In more remote locations, the sleeping bag proved a great invention as did the wood-burning stove. Always, the filing of stories and photos was done through satellite telephones. This is just like filing stories any other way, except you get to spend wearisome hours talking to the technology people at the home office as you alternately re-configure the equipment and curse their invention.
Q: Along with awfulness, every war produces hilarious stories à la Scoop. What’s best from the ’Stans?
A: Actually, hilarity was in short supply, though I suppose I may feel differently as the years go by. Already, I can smile about border guards and anti-Taliban commanders who were insatiable in demanding bribes. No one has ever said "gimme, gimme, gimme" with less shame.
I might also mention one night in Tirah, in the Pakistani tribal areas just opposite Tora Bora, where clan warfare is common. I was accompanied by 14 machine gun-toting bodyguards on a dangerous, seven-hour moonlit trek through the mountains. Three of us were riding mules. When we finally reached a point of safety, some of the guards decided to stage an ambush just so I could experience what one actually felt like. The furious gunfire spooked the mules, and all the riders were thrown to the ground, including one (fortunately, not me) who was dragged across the rocky ground for a few minutes. Some of the tribesmen were greatly amused by all this. Possibly, someday, I will also see the hilarity.
Q: Exactly what does "cave" mean in the Afghan sense? I grew up in the Ozark cave country, and lots of Americans can picture tourist caverns, but I sense that the journalistic shorthand may be misleading. Are Afghan "caves" actually underground fortress-communities, like ours in the Rockies?
A: No, for the most part, Afghan caves are more like small holes in the walls of the mountains. I didn’t see anything that would make me want the phone number of Osama bin Laden’s real estate agent.
Q: What’s your best guess about our ability to rely on Pakistan as a long-term bastion of political secularism?
A: If "long-term" means 10 years or so, I don’t think we can definitely rely on anything in Pakistan except for the mountain ranges, riverbeds, and slums of Karachi. Everything else is up for grabs.
Q: Some reporters have said that covering this war was the most exhilarating, terrifying assignment of their lives. When you think back on the experience, what’s likely to stand out?
A: Exhilarating? This question gave me pause. I began to think of things in my life I have considered exhilarating, and the war in Afghanistan only ranks 978,452nd. I really, really like the Afghan people, and so for me the sadness of the situation was enough to trump most cheerier emotions.
As for terrifying, there were indeed many moments. Four journalists were murdered while traveling the road between Jalalabad and Kabul. Two days later, when no one else was risking it, I made the same trip, trusting my gut instincts that the murders were an isolated incident. While I survived the journey without a problem, once in Kabul I learned of several other attacks that I had known nothing about. My gut, while lucky, had been badly uninformed–and I now hope to have the good sense to tell it to shut up.

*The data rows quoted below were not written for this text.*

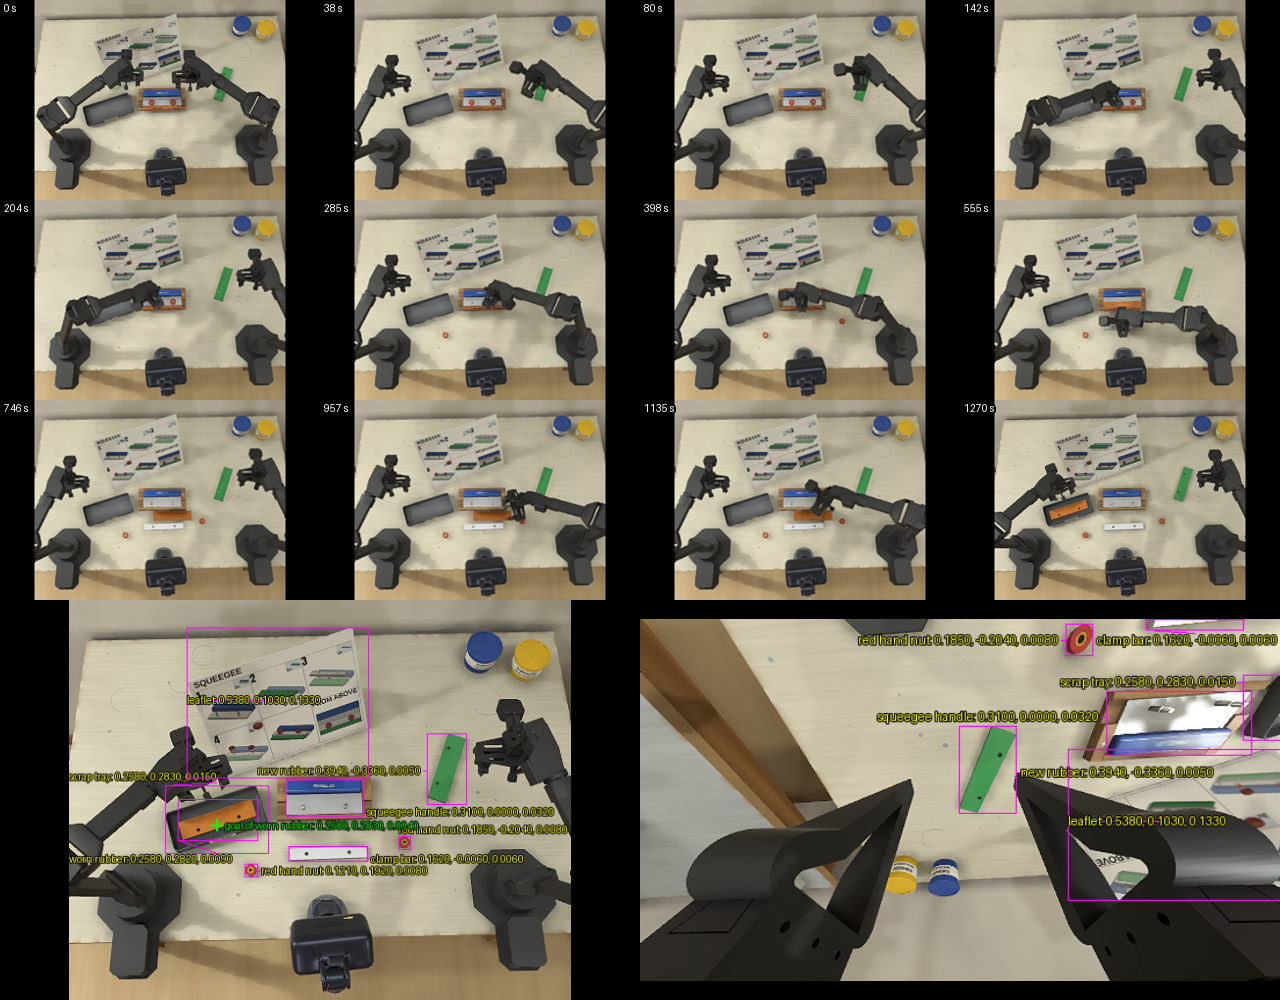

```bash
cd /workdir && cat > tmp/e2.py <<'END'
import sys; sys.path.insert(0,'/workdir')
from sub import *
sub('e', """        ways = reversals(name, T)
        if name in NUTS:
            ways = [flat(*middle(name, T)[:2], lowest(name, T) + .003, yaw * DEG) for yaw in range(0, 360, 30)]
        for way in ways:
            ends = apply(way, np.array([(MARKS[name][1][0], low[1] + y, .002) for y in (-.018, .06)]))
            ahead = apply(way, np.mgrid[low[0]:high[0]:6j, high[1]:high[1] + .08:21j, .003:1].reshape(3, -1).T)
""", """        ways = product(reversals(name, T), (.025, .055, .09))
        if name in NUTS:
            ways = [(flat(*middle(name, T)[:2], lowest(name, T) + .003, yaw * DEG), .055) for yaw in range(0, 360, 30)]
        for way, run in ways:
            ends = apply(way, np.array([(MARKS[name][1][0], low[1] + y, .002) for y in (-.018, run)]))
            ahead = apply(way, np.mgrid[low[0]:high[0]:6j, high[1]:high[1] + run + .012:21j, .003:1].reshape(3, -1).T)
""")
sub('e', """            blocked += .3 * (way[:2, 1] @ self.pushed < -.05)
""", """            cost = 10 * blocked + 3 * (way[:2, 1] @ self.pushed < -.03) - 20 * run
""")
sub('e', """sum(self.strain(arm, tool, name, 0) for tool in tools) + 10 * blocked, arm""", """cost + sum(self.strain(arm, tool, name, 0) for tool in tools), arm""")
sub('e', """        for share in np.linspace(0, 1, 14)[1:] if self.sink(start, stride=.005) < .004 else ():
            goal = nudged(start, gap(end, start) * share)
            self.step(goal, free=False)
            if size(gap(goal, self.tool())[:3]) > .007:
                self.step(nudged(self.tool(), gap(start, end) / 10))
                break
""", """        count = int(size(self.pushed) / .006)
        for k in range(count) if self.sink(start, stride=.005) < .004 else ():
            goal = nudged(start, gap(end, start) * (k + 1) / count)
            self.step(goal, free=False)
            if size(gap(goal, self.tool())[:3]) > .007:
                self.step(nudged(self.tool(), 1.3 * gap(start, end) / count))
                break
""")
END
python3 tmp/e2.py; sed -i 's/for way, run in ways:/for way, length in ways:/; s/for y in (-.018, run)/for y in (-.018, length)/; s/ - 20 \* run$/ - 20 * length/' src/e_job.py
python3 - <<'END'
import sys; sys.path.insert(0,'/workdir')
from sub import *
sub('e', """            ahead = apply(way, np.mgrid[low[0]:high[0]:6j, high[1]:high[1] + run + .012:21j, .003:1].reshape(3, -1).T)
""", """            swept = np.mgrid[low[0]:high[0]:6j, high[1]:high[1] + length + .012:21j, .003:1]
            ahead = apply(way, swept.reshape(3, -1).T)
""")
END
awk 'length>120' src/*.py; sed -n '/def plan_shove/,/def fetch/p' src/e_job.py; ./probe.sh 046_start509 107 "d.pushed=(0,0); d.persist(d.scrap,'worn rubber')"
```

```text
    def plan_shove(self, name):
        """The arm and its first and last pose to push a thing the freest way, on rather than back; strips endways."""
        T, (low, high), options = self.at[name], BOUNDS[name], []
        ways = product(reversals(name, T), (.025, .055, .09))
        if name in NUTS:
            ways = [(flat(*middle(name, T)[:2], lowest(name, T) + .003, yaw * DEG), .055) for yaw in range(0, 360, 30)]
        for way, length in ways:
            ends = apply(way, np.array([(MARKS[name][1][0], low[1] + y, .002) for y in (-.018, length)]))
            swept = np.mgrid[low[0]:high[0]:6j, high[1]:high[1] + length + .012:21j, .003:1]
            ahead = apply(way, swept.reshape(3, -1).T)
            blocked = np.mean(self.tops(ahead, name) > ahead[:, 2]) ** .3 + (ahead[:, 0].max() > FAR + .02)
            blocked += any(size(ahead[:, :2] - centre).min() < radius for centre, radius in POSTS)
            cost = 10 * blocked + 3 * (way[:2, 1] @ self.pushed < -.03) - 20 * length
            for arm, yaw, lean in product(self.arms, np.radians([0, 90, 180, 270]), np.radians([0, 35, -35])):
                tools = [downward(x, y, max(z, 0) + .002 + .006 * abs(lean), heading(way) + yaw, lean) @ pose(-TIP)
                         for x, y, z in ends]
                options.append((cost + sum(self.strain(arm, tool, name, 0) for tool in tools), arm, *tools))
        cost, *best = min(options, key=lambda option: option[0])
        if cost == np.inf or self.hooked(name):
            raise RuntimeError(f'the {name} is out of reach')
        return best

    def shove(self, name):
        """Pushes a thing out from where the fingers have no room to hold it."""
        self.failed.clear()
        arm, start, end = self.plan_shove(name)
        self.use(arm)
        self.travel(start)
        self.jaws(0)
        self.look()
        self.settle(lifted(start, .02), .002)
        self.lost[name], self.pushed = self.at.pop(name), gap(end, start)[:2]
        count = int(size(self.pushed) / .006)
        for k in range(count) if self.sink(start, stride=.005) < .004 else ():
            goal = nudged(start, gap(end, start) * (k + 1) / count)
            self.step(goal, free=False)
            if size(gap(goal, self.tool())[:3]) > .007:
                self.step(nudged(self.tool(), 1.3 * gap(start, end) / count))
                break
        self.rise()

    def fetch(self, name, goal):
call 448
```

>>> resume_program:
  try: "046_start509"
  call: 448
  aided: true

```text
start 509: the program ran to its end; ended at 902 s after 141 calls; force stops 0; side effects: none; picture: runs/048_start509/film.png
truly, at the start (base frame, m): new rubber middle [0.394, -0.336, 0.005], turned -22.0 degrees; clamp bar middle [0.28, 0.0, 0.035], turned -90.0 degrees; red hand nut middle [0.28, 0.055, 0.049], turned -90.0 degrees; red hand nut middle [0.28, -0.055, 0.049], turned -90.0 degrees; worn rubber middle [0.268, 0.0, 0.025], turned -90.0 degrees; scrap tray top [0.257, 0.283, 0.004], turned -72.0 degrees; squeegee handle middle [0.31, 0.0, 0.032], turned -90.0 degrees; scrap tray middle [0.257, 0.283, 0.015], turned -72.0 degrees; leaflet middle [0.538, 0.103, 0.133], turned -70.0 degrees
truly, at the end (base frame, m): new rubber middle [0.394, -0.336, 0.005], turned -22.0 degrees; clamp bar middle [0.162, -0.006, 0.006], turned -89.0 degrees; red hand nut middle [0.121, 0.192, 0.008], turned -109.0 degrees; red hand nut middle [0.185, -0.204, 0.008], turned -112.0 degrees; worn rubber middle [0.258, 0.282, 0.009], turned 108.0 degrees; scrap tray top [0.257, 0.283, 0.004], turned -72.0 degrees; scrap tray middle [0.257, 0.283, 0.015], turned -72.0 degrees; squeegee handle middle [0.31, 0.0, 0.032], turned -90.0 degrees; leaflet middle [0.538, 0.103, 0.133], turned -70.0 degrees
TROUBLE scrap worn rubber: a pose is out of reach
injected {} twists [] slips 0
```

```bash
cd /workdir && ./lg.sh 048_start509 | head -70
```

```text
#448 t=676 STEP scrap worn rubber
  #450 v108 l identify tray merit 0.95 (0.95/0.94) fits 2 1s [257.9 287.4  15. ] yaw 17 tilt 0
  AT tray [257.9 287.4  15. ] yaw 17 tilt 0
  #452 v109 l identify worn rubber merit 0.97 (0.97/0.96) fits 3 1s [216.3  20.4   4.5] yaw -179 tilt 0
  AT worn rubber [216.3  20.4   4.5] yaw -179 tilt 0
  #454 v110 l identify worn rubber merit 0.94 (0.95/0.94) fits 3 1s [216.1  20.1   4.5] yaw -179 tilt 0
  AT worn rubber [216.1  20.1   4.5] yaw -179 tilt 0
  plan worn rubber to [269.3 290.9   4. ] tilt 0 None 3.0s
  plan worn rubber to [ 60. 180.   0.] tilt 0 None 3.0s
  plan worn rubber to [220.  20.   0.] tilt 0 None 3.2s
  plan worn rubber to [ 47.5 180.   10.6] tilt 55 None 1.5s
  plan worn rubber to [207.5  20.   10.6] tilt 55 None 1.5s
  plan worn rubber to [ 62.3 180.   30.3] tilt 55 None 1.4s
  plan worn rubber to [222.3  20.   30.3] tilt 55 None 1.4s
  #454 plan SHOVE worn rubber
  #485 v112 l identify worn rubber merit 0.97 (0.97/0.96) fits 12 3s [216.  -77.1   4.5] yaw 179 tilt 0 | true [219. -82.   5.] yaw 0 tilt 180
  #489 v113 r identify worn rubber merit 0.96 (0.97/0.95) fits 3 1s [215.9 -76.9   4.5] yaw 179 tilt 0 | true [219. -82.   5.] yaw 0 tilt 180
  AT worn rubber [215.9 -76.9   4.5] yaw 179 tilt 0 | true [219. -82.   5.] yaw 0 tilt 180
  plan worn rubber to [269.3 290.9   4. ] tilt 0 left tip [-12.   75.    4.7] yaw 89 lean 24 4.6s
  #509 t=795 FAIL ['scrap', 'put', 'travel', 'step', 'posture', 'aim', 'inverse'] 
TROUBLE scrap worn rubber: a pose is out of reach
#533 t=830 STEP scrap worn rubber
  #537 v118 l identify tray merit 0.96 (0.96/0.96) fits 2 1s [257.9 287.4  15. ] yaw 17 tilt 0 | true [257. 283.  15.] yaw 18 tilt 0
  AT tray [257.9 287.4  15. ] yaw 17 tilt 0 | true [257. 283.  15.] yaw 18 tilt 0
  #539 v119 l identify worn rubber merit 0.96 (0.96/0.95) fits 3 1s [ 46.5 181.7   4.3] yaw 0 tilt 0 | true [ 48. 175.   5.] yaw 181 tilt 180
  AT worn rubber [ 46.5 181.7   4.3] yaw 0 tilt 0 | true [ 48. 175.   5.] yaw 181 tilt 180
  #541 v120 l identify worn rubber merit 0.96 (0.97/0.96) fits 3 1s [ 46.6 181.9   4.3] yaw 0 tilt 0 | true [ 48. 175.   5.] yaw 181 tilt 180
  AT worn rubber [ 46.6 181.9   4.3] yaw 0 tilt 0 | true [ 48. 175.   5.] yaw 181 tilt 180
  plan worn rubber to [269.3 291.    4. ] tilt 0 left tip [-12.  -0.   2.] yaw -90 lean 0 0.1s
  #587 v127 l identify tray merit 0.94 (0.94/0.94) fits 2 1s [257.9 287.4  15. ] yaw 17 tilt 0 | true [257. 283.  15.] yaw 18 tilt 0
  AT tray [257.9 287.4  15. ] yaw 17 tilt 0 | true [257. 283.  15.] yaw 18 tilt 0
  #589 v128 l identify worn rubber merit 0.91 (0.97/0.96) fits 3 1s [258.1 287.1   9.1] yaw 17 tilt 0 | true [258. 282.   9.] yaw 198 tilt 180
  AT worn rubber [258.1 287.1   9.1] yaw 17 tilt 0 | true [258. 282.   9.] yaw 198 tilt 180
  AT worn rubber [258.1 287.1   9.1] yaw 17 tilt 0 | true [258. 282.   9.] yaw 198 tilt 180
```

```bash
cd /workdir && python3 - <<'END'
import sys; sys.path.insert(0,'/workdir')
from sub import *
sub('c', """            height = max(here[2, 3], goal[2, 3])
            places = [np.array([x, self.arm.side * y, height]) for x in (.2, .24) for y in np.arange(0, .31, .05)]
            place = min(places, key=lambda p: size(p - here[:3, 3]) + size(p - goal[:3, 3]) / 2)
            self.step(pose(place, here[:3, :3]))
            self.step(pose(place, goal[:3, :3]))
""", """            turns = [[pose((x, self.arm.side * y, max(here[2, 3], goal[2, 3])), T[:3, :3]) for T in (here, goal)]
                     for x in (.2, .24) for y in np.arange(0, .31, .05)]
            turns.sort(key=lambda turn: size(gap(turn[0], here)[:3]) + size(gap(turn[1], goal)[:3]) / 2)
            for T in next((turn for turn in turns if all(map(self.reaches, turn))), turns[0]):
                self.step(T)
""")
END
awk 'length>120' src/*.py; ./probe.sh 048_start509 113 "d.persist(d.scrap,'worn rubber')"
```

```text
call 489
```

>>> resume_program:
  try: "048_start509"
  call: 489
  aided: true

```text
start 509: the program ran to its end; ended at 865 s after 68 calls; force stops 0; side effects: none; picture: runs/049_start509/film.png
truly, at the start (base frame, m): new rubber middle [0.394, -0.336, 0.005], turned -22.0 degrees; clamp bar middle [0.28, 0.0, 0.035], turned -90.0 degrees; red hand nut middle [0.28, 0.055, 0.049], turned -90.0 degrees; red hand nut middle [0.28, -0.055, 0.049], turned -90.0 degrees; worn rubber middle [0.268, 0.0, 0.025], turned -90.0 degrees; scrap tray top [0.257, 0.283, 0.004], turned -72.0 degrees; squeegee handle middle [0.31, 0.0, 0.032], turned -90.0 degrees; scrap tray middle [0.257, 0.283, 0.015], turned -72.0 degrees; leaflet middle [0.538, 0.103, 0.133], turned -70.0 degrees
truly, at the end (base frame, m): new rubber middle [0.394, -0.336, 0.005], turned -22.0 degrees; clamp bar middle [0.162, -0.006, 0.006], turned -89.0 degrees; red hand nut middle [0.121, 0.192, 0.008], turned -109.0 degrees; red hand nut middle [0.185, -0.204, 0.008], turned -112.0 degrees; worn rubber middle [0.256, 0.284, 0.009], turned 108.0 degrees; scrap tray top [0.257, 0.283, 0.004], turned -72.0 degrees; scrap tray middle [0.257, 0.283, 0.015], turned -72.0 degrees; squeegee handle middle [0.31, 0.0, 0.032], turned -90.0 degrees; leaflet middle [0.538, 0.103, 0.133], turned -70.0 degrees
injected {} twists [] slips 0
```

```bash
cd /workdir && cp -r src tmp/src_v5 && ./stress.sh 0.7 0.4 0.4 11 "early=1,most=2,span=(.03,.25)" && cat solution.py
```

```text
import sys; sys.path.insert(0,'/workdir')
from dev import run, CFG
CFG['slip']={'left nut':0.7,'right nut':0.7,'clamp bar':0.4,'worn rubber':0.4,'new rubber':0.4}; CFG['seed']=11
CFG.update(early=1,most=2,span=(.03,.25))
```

Q: What’s the hardest thing to convey to American audiences about the Afghan situation?
A: Few people know–or are willing to know–what a bomb does to a human body.
Q: What’s the answer to the question I haven’t been smart enough to ask?
A: You asked about the places we stayed in but not about the food, a subject of great importance, especially so for people who are overweight. During the past years, I have found that Afghanistan offers two sure-fire diet plans. With one, you eat all you want and whatever you want, which results in getting giardia or a similar parasite. With the other, you eat only chocolate bars and saltine crackers. Either way, you come home 10 pounds lighter.